In een brief aan de Tweede Kamer schrijft de minister dat de huidige kroongetuigenregeling niet doeltreffend genoeg is. De huidige regeling is vooral interessant voor zware criminelen die een lange straf tegemoet kunnen zien. De beloning voor medewerking, een maximale strafvermindering van vijftig procent, levert voor hen netto het meeste op.
Volgens Yeşilgöz is echter ook een andere categorie kroongetuigen nodig om zware criminelen en hun organisaties beter te kunnen aanpakken. Ze laat daarbij het oog vallen op personen met een meer ondersteunende rol, zogeheten facilitators die sleutelfiguren helpen bij hun criminele activiteiten. Daarbij kan worden gedacht aan personen die vanuit een legale beroepspraktijk betrokken zijn bij criminele activiteiten. Dat kan bijvoorbeeld een boekhouder, notaris of havenmedewerker zijn. Dergelijke personen kunnen over cruciale informatie beschikken over de rol van kopstukken, de criminele activiteiten en de bijbehorende geldstromen, aldus de minister. Ook mensen die een kleinere rol innemen in een crimineel netwerk, zoals iemand die gespecialiseerd is in het stelen van auto’s of een insider in een netwerk van ondergrondse bankiers komen in aanmerking.
Commissie-Crijns
Yeşilgöz beroept zich op het rapport van de commissie-Crijns uit 2017, waarin de onderzoekers constateren dat Nederland minder vaak kroongetuigen inzet dan andere landen. Een aantal ‘juridische en praktische barrières’ zouden de inzet van een kroongetuige bemoeilijken. Een van die barrières betreft de beloning die de kroongetuige tegemoet kan zien voor zijn openheid van zaken. Halvering van de strafeis brengt onvoldoende rendement als de maximale straf niet meer dan enkele jaren celstraf beslaat. ‘Een onvoorwaardelijke gevangenisstraf van bijvoorbeeld zes jaar, die onder de huidige regeling wordt verminderd met ten hoogste de helft, betekent alsnog een gevangenisstraf van drie jaar. Dit vooruitzicht weegt voor de potentiële kroongetuige meestal niet op tegen de consequenties van het afleggen van een verklaring’, aldus de minister.
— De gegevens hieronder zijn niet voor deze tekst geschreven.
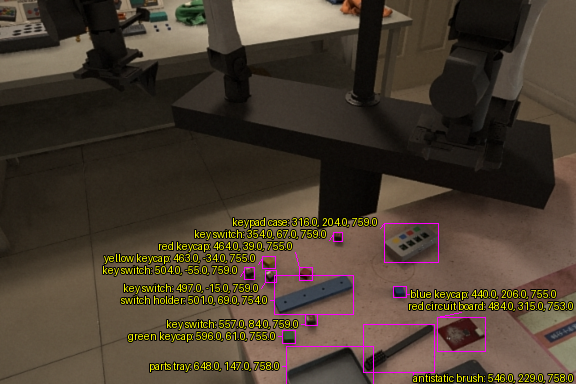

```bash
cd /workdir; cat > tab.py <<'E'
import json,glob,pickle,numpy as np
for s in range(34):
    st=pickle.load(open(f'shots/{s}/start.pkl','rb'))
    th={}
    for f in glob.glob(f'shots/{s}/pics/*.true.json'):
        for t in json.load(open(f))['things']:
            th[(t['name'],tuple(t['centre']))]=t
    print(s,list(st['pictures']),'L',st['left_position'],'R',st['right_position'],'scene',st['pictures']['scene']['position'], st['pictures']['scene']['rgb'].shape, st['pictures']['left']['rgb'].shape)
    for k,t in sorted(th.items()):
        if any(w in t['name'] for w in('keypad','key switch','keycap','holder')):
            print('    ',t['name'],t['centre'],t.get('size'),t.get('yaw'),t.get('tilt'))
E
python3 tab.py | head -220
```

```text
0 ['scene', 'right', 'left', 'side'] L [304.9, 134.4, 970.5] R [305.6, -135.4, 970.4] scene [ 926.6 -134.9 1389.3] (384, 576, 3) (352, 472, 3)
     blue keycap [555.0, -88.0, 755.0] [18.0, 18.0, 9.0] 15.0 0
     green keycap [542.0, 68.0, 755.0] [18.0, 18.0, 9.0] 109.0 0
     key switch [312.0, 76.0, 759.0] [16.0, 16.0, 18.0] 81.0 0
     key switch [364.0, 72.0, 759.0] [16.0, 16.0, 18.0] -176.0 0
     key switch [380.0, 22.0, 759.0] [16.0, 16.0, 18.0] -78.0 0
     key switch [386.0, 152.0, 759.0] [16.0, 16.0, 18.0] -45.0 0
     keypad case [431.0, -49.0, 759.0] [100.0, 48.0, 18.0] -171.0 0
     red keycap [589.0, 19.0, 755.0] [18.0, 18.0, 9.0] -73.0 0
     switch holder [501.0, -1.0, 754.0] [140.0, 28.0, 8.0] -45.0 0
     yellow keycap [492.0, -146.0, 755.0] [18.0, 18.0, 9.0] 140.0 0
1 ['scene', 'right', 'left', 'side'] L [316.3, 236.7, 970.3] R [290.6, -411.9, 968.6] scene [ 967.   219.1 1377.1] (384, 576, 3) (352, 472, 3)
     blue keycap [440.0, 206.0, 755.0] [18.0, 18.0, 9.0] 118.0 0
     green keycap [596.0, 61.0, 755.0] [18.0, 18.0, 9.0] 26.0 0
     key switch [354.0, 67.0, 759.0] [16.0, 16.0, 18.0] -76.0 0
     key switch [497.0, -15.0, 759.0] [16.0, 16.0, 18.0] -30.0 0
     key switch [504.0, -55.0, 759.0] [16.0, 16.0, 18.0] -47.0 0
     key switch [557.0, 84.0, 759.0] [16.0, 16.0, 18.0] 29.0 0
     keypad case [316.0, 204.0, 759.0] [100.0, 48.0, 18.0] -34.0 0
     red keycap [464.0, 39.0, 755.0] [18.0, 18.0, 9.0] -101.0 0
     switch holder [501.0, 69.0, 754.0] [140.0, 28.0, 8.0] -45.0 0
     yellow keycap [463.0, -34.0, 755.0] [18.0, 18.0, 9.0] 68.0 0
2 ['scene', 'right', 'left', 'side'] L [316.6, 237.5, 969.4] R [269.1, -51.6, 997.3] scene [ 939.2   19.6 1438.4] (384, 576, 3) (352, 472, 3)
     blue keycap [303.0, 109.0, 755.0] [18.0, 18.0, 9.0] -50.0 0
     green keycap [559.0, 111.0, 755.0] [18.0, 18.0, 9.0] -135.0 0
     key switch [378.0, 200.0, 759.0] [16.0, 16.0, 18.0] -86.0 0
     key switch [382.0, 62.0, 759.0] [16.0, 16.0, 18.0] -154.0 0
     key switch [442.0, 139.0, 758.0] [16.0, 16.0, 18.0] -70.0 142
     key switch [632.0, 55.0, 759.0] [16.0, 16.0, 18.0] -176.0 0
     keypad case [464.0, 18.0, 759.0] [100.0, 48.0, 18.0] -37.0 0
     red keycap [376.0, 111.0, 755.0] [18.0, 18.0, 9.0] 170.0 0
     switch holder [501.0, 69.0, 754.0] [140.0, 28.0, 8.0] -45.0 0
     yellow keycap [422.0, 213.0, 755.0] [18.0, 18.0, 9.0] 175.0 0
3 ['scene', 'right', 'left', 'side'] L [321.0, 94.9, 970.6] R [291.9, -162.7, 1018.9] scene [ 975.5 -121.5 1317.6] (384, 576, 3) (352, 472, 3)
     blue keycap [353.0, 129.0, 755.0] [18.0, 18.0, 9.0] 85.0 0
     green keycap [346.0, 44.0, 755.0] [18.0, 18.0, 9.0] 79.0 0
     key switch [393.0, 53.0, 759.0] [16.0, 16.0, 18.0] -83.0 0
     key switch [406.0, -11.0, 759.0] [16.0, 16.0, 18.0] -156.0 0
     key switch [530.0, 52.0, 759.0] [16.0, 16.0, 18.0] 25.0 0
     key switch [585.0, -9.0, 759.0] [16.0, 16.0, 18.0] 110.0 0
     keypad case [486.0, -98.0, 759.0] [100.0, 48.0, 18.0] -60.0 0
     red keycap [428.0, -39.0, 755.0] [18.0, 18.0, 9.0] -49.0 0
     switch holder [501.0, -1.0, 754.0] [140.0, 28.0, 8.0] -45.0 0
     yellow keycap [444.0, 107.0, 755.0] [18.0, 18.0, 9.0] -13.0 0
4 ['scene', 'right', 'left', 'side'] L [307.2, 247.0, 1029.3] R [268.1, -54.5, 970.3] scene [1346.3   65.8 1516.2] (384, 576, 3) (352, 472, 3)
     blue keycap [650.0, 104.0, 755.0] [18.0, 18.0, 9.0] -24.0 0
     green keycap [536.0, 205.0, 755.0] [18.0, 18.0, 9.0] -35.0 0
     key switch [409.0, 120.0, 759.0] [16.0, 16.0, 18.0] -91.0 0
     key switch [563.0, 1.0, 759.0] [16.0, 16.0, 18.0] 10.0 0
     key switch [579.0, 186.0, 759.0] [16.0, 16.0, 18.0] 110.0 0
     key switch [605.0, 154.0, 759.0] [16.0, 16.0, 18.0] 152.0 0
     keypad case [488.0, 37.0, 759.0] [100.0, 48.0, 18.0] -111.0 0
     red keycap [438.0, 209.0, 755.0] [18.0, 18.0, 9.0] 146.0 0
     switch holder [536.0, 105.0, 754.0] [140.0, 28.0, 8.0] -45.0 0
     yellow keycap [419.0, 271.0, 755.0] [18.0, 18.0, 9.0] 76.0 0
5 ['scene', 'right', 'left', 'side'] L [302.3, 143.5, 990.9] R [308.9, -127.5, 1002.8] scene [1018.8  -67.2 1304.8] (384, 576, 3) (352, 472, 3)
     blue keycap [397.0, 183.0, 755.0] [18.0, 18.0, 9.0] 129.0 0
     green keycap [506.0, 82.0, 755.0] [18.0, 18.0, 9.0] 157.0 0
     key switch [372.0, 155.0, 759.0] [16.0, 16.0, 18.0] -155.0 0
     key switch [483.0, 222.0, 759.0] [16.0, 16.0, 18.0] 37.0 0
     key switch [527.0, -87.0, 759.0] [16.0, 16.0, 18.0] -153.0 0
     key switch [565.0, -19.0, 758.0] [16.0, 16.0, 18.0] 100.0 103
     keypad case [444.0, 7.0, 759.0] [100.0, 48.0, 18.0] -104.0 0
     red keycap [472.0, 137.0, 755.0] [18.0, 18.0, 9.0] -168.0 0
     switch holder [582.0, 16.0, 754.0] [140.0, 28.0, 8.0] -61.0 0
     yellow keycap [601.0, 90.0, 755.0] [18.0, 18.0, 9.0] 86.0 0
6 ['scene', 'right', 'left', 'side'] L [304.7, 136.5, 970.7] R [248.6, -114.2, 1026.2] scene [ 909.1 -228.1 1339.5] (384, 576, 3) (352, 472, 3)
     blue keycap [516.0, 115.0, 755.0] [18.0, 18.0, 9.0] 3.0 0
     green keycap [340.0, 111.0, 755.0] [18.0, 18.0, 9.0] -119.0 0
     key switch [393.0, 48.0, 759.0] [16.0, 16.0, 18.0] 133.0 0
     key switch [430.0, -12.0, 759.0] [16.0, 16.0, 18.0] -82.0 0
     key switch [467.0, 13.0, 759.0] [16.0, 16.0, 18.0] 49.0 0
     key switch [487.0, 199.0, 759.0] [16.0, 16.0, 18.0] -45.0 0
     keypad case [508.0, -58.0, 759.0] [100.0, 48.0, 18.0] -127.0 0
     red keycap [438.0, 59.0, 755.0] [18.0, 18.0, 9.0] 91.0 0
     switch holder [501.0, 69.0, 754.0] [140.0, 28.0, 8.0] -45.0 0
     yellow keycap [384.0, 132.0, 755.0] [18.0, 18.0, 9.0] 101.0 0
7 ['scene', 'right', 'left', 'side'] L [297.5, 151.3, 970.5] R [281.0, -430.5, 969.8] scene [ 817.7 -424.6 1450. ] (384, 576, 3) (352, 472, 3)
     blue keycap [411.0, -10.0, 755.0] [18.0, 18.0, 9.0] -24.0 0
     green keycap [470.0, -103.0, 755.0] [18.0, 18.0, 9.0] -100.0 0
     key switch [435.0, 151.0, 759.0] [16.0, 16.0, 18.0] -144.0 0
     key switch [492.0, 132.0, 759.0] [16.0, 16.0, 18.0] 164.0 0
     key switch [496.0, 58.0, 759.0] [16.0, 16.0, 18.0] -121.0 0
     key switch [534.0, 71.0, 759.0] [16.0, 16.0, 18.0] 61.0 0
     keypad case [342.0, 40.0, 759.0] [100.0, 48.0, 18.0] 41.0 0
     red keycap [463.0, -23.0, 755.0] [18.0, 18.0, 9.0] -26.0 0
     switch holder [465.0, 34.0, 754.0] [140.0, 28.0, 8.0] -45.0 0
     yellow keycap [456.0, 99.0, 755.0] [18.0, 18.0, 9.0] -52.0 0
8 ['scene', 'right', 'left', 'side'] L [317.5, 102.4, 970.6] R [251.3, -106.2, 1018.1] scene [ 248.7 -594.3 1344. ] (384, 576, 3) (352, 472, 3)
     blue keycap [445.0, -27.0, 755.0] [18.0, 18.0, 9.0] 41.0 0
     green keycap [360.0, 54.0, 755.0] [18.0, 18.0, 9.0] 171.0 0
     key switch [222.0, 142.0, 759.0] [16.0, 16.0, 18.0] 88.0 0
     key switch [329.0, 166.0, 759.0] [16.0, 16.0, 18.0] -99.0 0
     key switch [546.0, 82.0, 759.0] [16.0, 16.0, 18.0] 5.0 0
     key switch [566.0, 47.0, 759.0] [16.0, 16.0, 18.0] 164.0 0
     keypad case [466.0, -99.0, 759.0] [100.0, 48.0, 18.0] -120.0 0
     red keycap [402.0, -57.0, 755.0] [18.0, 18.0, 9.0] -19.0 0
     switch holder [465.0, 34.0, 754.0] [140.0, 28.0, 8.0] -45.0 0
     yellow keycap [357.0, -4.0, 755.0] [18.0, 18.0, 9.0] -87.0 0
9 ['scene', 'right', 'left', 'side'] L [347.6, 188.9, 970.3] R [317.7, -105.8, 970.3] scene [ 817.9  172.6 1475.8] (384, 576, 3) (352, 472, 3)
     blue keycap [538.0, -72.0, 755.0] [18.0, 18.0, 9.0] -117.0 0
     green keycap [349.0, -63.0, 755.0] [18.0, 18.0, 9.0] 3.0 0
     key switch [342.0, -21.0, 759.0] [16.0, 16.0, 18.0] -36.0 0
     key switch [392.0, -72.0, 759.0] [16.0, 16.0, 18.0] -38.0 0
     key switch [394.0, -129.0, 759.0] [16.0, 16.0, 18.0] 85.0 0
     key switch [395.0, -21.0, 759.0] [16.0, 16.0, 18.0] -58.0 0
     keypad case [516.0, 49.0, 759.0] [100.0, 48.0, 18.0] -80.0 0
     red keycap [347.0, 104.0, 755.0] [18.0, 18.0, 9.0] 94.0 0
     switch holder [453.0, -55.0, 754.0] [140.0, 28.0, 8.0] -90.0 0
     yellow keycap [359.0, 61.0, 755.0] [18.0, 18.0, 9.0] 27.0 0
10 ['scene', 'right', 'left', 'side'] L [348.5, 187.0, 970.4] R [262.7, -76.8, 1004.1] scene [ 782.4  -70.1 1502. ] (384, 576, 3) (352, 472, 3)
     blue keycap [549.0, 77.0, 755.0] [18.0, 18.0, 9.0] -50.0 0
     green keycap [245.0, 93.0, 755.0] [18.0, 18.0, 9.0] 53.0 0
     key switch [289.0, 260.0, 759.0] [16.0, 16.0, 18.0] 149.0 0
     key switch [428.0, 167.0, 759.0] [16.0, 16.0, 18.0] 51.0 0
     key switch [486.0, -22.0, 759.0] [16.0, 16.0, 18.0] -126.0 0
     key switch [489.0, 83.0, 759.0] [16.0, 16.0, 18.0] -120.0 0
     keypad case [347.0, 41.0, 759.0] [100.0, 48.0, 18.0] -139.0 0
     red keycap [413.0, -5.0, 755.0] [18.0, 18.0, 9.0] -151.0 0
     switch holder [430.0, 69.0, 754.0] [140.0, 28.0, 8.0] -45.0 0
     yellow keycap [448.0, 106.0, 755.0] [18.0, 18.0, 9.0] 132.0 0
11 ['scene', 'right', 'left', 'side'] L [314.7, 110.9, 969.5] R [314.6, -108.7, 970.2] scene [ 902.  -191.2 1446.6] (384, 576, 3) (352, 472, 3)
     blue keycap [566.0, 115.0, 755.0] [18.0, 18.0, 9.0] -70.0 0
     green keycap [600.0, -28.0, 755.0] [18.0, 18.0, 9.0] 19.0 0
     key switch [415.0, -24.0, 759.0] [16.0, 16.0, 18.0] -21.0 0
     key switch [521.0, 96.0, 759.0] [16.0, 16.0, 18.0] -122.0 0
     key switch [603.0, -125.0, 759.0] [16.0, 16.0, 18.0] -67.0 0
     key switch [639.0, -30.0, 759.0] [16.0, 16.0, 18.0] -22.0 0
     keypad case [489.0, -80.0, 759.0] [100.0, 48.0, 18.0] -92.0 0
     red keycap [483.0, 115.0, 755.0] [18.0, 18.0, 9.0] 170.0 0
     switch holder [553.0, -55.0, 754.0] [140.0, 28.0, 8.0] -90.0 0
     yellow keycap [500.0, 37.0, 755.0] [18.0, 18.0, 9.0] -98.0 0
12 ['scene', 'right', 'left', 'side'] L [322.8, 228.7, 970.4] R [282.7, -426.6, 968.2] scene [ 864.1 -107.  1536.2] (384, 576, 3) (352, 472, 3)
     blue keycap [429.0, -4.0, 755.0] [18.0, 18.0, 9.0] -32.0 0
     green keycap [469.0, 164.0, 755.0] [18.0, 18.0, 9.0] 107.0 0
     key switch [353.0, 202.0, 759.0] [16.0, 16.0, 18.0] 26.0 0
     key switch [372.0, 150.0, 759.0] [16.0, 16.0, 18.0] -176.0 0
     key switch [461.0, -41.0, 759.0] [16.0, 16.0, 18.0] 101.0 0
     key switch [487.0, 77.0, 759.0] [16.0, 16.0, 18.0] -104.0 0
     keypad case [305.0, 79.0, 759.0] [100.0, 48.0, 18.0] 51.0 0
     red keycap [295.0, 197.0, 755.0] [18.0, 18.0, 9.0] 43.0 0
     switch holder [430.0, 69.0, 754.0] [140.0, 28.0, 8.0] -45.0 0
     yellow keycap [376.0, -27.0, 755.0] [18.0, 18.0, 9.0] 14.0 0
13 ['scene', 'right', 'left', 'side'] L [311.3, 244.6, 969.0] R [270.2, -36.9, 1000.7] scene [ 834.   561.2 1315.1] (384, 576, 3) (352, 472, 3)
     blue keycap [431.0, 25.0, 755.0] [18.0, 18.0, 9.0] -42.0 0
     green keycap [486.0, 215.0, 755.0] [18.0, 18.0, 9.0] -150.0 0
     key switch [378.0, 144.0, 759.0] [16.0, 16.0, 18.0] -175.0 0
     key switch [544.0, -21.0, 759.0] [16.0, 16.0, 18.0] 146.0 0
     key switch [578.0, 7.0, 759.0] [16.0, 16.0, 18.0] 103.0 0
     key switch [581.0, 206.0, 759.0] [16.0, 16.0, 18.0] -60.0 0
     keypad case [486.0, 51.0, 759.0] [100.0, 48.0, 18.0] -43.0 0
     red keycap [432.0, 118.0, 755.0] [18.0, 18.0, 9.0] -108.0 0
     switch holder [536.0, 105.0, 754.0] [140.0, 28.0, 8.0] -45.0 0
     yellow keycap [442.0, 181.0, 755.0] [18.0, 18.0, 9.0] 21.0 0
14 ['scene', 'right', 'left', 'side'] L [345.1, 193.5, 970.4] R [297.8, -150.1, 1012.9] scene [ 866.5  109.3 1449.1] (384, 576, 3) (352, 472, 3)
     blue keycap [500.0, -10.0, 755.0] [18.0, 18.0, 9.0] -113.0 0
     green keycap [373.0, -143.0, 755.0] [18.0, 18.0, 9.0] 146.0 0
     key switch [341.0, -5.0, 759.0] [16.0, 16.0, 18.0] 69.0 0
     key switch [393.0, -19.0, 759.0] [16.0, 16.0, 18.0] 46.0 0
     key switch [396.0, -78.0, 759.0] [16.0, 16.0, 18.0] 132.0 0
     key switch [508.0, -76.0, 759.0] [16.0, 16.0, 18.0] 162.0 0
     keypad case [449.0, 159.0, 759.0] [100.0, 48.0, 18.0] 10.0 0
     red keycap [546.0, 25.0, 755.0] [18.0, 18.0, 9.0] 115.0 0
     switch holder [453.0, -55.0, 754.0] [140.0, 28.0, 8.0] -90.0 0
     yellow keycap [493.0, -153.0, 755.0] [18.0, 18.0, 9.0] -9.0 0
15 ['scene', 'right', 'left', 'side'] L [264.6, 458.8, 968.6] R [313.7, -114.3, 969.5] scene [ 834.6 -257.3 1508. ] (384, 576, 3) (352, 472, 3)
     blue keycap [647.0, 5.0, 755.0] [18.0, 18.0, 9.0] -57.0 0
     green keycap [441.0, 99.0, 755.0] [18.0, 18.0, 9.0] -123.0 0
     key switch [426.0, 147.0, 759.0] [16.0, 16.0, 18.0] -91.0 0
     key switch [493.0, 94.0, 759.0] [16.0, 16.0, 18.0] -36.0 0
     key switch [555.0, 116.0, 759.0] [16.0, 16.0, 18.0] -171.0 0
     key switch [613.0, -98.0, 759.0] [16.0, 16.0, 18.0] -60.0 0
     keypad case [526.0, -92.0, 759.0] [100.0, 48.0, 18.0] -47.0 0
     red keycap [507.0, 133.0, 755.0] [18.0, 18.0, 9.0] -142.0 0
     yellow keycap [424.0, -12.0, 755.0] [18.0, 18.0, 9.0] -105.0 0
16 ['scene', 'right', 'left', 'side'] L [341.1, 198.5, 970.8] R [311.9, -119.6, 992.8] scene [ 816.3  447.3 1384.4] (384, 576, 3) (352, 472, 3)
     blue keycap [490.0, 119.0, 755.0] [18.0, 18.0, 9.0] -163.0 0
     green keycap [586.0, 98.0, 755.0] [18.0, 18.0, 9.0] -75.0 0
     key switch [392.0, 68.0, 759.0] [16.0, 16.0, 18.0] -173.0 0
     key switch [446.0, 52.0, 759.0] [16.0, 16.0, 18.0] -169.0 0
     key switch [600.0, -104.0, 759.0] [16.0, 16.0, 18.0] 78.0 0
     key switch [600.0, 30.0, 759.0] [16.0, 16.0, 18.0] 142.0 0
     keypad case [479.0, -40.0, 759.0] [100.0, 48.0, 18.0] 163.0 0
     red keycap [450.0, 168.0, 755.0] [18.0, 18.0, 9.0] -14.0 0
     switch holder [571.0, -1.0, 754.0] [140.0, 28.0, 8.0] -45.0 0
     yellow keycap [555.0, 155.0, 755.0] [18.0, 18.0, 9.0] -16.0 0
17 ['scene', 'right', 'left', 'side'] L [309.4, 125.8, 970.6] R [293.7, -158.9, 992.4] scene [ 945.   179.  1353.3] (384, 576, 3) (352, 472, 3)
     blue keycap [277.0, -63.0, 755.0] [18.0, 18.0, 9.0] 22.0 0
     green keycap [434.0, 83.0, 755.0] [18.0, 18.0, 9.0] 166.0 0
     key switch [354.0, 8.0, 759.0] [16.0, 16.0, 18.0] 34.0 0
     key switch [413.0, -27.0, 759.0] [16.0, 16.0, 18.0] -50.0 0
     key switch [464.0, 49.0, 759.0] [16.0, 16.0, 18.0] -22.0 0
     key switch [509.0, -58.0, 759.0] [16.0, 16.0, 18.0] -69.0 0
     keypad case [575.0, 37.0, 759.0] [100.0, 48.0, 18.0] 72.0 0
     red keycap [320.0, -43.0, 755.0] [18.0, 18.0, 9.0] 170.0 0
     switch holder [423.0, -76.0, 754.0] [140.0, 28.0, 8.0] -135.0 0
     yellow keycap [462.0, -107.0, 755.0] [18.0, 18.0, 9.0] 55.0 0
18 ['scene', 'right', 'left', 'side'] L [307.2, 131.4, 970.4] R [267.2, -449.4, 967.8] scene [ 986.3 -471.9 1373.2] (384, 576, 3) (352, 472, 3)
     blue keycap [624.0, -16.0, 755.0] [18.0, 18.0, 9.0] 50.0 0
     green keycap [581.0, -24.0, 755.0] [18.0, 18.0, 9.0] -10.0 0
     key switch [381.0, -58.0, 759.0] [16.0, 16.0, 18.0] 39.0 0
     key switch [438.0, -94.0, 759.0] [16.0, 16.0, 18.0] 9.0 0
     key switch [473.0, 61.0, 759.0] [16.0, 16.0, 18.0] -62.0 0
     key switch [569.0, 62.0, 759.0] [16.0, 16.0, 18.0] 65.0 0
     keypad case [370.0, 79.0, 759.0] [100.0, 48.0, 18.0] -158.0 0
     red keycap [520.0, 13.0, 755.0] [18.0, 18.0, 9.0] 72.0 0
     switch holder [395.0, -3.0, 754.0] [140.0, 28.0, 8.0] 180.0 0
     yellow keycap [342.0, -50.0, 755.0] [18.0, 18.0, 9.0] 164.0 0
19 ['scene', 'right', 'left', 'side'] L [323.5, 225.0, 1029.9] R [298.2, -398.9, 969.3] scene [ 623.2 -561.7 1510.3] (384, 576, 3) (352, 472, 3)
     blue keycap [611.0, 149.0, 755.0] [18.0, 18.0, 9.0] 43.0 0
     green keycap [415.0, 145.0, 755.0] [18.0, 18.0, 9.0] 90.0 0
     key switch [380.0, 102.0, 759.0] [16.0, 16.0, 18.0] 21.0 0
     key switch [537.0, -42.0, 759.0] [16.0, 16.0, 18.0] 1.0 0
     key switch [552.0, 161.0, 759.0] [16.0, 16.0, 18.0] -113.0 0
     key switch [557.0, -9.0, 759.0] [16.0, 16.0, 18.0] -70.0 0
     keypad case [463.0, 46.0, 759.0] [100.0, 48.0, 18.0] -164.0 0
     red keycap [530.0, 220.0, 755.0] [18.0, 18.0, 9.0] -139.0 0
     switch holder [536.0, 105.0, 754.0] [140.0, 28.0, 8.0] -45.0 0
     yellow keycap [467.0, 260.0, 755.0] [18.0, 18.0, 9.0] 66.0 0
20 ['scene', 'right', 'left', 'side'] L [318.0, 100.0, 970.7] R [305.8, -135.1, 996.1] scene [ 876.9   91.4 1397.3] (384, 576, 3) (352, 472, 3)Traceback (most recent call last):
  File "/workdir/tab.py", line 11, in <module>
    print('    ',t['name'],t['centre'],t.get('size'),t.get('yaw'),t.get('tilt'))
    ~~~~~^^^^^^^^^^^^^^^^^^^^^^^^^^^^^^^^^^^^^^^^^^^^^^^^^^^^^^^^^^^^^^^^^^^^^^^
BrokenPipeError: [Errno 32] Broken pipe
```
Met het afleggen van een verklaring worden ze immers doelwit voor represailles en moeten ze vaak een nieuw leven beginnen in het buitenland.
Om potentiële kroongetuigen over de streep te trekken wil Yesilgöz de strafkorting verhogen tot de totale duur van de onvoorwaardelijke gevangenisstraf. Alleen verdachten met een straf van maximaal zes jaar boven het hoofd komen daarvoor in aanmerking. Daarnaast moeten ze bij wijze van stok achter de deur wel worden veroordeeld tot een voorwaardelijke gevangenisstraf met een lange proeftijd.
Verdienmodel
Volgens de minister biedt de verruiming van de kroongetuigenregeling de mogelijkheid om grootschalige witwasconstructies, fraude en andere ernstige financieel-economische criminaliteit in beeld te brengen. ‘Hiermee kan het verdienmodel van de georganiseerde criminaliteit beter worden verstoord en kan er in voorkomende zaken meer inzicht worden gegenereerd in geldstromen, financiële constructies en de daarbij horende netwerken. Dit is een cruciaal element in de aanpak van georganiseerde criminaliteit.’
Om de geheimhouding te waarborgen wil Yesligoz verder dat een overeenkomst met een kroongetuige voortaan niet meer wordt toegevoegd aan het strafdossier. ‘De getuigenbeschermingsovereenkomst is een civielrechtelijke overeenkomst tussen het OM en de kroongetuige. Deze overeenkomst vormt geen onderdeel van de strafzaak en wordt niet getoetst door de strafrechter’, aldus de minister.